Army Captain Jay Michael Kelly was one of my best friends, and I am deeply sorry to learn about his imminent demise.
This situation compels me to say that we take our friends far too casually, and don’t tell them often enough how much they mean to us.
There are many ways to tell how successful one has been in this life. One way is to measure the person’s wealth, money, land, or toys. Both Mike and I had lots of toys. There is a common expression in the general aviation community, “The one who dies with the most toys, wins.” That is cute, but untrue. It is our friends and valued family members who make our lives worth living, and by whom we should judge our own lives.
These are the important questions about our friends: How do we treat them? Do we tell them how much they mean to us, how important their lives are to our life? How often do we tell them?
My deep regret on receiving the news that we are losing Mike Kelly is not just the news of his final, fatal illness. It is that I failed to tell him often enough how much I valued his friendship.
I get older, and as I’ll be 70 soon, I am beginning to be more aware of my own mortality. Two years ago, I attended the 50-year reunion of my high school class and learned that many of those with whom I went to school are no longer alive. I don’t much like that idea, but haven’t figured out any way around it.
I try to enjoy every day, no matter what I am doing, and have had that attitude since at least 1966 at Fort Benning, when our drill sergeants were trying to make us miserable, my flat feet were extremely painful, and I was nevertheless enjoying the beautiful scenery of southwest Georgia and the valley of the Chattahoochee River.
And I am going to keep on, as long as possible, enjoying each day to the maximum amount possible, and telling my friends how much they mean to me. Richard Bach also wrote, in the same book, “The bond that links your true family is not one of blood, but of respect and joy in each other's life. Rarely do members of one family grow up under the same roof.”
Anyway, if you are one of my friends, or part of my family, please know that you are very important to me. If I haven’t said so recently, please forgive me for that, but don’t forget.

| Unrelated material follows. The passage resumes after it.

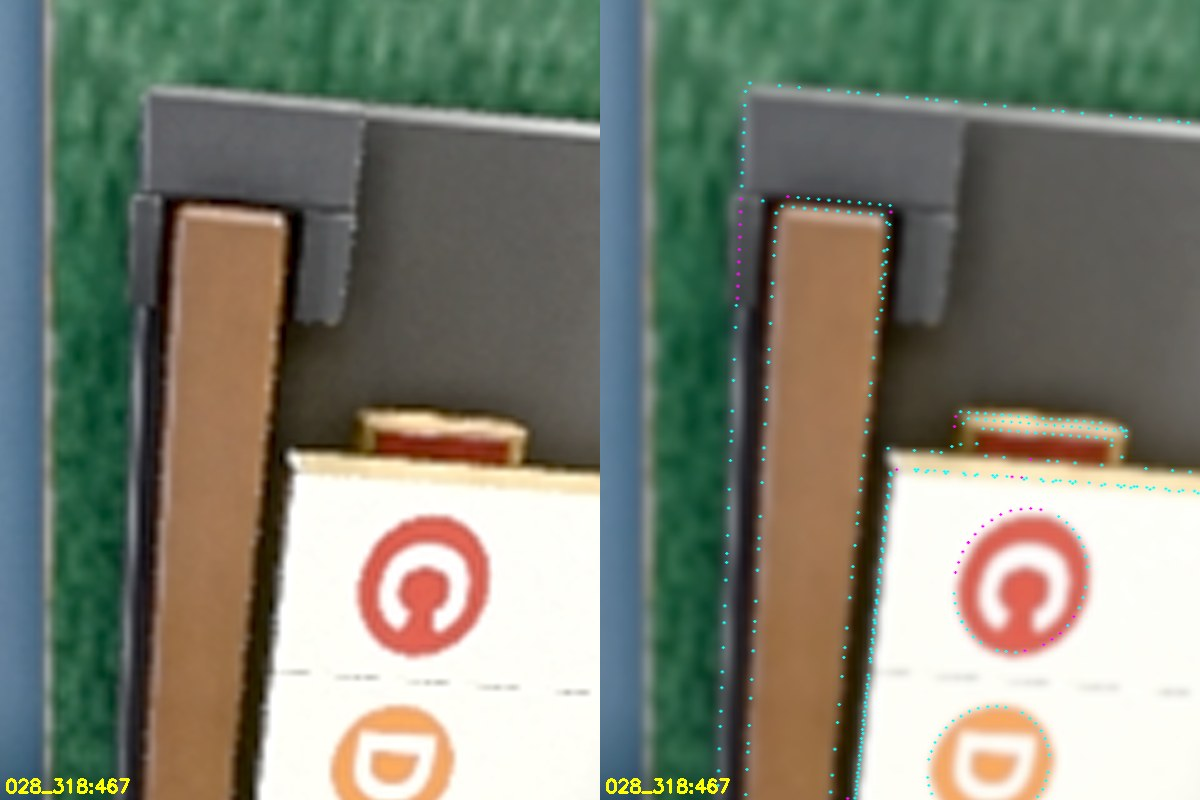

I am not a religious person. But there are great teachings in many religions, not the least of which are the lessons of Jesus’s Sermon on the Mount. He said, and I am paraphrasing, “Love your enemies.” It is easy to love one’s friends, but the test is whether you truly love your enemies.
Well, I try to follow that instruction, and if I am capable of loving my enemies, then the emotion I feel for my friends is certainly much more profound. To each of my friends and family members, and to Mike Kelly, wherever you are, I send you every best wish for the best possible life and the most painless death.